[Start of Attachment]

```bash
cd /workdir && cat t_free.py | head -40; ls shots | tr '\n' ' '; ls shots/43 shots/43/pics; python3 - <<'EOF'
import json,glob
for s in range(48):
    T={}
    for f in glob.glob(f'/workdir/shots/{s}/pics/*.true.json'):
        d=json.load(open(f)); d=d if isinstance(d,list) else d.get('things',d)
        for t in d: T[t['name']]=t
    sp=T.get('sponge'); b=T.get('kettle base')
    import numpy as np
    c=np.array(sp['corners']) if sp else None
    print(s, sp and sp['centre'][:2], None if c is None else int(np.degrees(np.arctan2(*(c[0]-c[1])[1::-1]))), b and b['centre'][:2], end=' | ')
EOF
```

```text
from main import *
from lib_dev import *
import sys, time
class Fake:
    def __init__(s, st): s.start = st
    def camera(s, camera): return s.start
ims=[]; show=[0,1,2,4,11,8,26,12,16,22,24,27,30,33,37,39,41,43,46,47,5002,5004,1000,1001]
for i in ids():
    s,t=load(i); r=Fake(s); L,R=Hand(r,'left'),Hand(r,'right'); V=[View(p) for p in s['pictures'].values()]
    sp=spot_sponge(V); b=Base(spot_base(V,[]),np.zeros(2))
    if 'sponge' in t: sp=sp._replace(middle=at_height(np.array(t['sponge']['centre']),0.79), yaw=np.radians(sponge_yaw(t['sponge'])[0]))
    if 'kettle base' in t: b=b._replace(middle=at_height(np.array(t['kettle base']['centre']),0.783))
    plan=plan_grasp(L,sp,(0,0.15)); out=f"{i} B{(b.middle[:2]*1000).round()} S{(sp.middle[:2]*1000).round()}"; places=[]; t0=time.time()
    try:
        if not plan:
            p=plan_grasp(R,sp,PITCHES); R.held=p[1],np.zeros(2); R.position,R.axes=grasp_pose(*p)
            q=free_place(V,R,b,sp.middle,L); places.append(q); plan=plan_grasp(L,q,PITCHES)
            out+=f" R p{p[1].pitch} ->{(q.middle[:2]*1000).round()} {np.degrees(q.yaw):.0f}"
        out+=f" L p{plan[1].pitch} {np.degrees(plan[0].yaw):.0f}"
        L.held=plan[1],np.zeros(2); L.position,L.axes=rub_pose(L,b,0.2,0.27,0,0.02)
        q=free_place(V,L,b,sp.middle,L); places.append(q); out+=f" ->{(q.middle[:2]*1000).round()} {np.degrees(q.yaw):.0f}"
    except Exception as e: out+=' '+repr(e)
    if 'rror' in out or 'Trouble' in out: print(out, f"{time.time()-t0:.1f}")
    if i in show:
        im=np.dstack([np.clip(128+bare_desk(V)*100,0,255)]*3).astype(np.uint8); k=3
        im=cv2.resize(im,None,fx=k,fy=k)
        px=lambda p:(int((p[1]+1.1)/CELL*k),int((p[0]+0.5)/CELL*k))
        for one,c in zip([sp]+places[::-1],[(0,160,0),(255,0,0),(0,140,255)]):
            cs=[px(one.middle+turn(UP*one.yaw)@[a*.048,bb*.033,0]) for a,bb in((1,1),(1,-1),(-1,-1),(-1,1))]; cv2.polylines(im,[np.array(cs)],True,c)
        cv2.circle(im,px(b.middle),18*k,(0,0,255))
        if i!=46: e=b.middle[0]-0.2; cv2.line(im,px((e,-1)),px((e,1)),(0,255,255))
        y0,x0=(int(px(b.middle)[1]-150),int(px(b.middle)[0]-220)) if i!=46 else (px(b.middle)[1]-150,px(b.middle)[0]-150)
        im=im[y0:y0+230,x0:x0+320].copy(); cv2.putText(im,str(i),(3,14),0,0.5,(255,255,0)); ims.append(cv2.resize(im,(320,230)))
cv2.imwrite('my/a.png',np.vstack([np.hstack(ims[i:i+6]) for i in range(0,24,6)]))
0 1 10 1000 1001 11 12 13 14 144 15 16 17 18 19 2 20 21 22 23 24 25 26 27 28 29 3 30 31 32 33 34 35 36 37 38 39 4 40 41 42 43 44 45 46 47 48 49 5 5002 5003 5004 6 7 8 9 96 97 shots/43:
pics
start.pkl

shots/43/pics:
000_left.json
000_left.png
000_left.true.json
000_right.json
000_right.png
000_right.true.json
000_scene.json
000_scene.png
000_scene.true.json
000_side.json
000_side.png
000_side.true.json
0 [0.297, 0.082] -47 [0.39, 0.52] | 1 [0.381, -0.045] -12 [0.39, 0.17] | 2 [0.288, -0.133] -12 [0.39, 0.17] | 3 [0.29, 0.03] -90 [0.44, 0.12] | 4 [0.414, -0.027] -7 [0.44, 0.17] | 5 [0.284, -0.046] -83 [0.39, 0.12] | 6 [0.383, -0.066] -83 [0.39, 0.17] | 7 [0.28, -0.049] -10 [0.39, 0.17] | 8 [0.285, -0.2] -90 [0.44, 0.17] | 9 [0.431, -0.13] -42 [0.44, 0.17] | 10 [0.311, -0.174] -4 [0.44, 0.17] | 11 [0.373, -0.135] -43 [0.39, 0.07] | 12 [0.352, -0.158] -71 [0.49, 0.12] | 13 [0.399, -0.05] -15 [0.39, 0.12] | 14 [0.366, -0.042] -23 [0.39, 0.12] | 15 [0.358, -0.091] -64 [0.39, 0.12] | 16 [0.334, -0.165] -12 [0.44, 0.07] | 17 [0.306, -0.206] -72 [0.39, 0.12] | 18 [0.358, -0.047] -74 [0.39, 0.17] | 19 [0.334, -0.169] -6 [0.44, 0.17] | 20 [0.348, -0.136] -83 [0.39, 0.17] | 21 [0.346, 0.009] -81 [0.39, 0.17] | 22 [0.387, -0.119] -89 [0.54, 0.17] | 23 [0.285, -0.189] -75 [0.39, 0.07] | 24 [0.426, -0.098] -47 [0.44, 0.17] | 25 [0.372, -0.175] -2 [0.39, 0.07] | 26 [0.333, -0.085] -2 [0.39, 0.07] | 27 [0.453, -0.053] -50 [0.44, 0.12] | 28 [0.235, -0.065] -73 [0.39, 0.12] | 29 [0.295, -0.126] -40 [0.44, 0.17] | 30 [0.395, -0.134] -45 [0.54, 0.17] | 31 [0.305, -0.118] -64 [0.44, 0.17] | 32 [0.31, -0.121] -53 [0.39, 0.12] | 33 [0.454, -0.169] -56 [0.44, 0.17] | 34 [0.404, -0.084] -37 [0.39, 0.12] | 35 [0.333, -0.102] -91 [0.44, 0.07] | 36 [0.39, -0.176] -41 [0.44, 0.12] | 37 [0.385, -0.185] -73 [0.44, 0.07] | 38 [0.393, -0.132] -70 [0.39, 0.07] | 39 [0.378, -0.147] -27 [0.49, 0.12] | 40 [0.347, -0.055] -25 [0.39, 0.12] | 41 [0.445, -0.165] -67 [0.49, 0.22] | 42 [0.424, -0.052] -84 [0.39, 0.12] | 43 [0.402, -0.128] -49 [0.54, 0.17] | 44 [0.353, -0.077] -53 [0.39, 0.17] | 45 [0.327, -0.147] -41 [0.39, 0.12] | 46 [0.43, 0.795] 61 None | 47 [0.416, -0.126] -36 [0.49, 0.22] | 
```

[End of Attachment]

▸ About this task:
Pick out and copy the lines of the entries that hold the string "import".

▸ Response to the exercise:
import json,glob
    import numpy as np
from main import *
from lib_dev import *
import sys, time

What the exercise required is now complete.